REPUBLIKA.CO.ID, JAKARTA -- Kashi atau Kashgar memiliki sejarah yang panjang dan berliku. Kota itu terletak di antara gunung dan padang rumput yang luas, di antara oasis dan gurun, dan di antara Timur dan Barat. Kota tersebut merupakan titik silang dari kerajaan Roma, Persia, Mongolia, dan Cina.
Lokasinya yang strategis di sisi paling timur Sungai Tarim, menjadikan kota ini sebagai pusat pertemuan berbagai budaya yang ada, baik di masa lalu maupun di masa kini. Islam masuk ke Kashi dibawa oleh peradaban Arab, Persia, dan Turki.
Islam sampai ke kota itu pada abad X. Ketika itu, Kashi menjadi pusat pembelajaran Islam dan berhasil menciptakan ulama-ulama dan ahli bahasa ternama pada abad setelahnya. Salah satunya adalah Mahmud al-Kashgari, yang menulis Diwan Lughat al-Turk (Ringkasan dialek-dialek Turki). Buku itu telah diterjemahkan dalam 26 bahasa.
Penduduk Kashi pada masa lalulah yang merupakan Muslim pertama yang bertemu dengan pengaruh-pengaruh Cina, Persia, Turki, dan India. Buktinya adalah seni arsitektur yang masih bisa ditemukan hingga saat ini. Pada masa-masa masuknya Islam, umat Muslim di kota itu harus mampu berbaur dengan tradisi Buddha, Manichaean, Zoroastrian, bahkan Kristen Nestorian.
Sebelum masuknya Islam, agama yang paling berpengaruh adalah Buddha Hinayana.

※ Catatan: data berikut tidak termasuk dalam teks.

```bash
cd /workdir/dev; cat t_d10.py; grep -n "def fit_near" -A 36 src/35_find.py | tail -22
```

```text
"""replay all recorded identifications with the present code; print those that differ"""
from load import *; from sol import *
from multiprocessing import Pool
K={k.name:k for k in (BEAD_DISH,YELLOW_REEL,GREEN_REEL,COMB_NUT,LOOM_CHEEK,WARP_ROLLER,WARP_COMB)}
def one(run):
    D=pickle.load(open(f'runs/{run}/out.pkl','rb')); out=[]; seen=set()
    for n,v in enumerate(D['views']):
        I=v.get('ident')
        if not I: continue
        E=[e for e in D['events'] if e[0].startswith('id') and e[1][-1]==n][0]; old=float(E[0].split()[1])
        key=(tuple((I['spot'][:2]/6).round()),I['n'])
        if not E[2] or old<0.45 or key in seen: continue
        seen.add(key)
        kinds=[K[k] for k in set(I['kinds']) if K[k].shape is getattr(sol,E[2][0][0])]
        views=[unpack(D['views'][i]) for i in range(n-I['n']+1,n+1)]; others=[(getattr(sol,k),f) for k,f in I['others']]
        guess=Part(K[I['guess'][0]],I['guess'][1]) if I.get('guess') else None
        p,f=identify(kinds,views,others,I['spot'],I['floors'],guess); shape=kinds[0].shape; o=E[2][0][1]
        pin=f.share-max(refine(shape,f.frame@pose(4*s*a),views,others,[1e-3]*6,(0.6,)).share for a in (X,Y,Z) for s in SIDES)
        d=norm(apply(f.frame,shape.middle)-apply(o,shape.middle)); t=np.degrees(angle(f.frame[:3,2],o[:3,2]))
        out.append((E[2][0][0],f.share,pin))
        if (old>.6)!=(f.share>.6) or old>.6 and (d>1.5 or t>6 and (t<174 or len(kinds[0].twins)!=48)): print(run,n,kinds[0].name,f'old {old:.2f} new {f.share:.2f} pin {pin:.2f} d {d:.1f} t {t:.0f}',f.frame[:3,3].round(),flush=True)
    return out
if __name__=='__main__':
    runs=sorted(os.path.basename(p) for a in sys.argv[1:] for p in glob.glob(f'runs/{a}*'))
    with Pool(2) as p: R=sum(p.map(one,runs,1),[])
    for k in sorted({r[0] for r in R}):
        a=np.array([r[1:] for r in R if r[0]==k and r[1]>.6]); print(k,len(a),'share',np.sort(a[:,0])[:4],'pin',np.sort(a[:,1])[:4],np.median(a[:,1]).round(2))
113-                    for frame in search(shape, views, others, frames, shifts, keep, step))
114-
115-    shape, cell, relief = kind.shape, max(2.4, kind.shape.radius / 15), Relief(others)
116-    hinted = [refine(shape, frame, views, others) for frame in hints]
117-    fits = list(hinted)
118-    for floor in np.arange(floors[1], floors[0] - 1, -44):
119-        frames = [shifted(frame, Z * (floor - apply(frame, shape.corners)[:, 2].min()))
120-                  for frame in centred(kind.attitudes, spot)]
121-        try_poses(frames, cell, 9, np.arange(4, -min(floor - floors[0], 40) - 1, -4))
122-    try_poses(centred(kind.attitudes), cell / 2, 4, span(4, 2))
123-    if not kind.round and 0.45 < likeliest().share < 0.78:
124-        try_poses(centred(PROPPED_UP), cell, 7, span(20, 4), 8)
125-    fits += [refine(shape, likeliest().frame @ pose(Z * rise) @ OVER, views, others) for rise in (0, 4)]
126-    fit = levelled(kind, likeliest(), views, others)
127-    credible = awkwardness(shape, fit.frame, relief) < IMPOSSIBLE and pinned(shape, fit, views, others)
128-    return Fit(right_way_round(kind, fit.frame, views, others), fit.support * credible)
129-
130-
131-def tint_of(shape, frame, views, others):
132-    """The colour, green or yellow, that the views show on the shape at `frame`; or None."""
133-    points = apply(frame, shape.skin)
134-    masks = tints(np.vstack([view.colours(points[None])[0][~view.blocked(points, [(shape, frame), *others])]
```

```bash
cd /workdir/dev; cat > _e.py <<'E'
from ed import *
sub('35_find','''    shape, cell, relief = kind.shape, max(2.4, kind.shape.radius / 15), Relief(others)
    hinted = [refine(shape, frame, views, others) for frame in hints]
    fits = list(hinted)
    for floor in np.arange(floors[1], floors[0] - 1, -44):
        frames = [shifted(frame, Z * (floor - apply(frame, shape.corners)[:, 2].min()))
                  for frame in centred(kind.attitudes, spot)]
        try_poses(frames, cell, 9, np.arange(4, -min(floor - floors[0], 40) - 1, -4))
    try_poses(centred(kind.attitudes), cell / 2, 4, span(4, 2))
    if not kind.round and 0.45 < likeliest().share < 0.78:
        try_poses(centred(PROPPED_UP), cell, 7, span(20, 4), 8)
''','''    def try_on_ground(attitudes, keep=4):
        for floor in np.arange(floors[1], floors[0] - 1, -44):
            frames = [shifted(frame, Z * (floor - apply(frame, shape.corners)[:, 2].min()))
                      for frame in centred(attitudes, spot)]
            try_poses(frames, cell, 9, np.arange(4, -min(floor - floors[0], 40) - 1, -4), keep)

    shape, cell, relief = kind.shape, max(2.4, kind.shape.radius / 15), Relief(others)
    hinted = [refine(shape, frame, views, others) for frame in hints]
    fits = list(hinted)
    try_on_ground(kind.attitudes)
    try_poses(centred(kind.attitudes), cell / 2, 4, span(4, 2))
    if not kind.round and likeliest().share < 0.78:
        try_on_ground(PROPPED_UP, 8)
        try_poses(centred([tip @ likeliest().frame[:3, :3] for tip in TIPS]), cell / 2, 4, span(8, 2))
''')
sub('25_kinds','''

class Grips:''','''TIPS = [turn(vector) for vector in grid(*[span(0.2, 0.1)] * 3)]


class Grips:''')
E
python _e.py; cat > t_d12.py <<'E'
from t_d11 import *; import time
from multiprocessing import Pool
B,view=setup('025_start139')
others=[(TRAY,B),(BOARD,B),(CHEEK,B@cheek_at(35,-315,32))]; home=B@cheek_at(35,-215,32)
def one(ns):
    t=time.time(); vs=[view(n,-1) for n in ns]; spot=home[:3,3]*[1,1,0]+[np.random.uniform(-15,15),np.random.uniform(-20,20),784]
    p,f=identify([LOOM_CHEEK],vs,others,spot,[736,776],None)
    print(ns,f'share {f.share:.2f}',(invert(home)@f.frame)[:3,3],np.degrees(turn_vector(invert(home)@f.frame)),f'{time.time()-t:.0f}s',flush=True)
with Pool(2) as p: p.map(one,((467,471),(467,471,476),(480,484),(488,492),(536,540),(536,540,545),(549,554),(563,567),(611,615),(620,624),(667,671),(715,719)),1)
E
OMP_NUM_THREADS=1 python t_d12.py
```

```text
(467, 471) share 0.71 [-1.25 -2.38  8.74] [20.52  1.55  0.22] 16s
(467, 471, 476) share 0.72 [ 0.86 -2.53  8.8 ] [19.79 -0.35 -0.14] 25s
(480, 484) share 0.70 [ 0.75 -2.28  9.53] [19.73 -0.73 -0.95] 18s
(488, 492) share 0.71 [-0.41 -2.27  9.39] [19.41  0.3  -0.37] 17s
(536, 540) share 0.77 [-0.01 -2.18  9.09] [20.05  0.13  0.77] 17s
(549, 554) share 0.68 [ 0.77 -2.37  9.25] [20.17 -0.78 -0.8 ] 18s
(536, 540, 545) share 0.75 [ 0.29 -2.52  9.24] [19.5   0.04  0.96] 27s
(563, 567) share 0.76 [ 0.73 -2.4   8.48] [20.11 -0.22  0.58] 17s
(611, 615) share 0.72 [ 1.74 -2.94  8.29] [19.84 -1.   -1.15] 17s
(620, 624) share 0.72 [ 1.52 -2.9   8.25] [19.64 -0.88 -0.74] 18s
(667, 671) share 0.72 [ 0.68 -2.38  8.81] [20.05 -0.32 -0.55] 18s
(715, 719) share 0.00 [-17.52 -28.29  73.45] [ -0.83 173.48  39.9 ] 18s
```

Karena adanya beragam pengaruh di kota itu, penduduk Kashi hingga saat ini masih terbiasa dengan keberagamaan yang ada. Saat ini, lebih dari 77 persen penduduk Kashi adalah Muslim Uighur.
Kota itu memiliki luas 141.000 kilometer persegi. Dengan demikian, jika dihitung, populasinya mencapai 3,3 juta orang. Kebanyakan dari mereka mengaku sebagai keturunan dari Karabalghasan, yaitu Kerajaan Uighur yang saat ini adalah Mongolia, yang pernah dikuasai oleh Suku Kyrgyz.
Kashi merupakan kota Cina terakhir yang berada di jalur sutra. Dari kota itu, jalur terbelah menjadi dua, jalur utara dan jalur selatan. Jika ingin memasuki Cina, Kota Kashi yang menjadi pintu gerbang pertamanya. Dahulu, caravan dari Cina akan melewati jalur utara mengarah ke Rusia, atau jalur selatan yang menuju ke Pakistan
Berdasarkan sebuah epik dari Persia, Kashi dahulu merupakan Kerajaan yang didirikan oleh Kesatria Tushlan, Abla Puziyafu. Namun, saat ini tidak ada sisa-sisa dari kerajaan tersebut. Jika dirunut dari sejarah Cina, dinasti pertama yang menguasai daerah tersebut adalah Dinasti Han. Sampai pada abad VII, saat Dinasti Tang mulai membangun pasukan di kota itu, Kashi mulai mendapatkan serangan dari Turki dari sisi barat dan dari Tibet di sisi selatan.
Pada abad XIV, pasukan Timur Lenk berhasil menguasai Kota Kashi sehingga sejak saat itu kota tersebut mayoritas penduduknya menjadi Muslim. Pada 1755, Kashi menjadi pusat pemberontakan umat Muslim di Cina pada masa kekuasaan Dinasti Qing.
Ketika itu, muncul nama Yakub Beg, yang memimpin revolusi melawan Cina pada 1866 hingga 1877. Pada masa-masa itu, Yakub membangun banyak masjid dan madrasah. Akhirnya, saat Dinasti Qing runtuh pada 1911, kota itu sudah mempunyai 126 masjid dan 17 madrasah.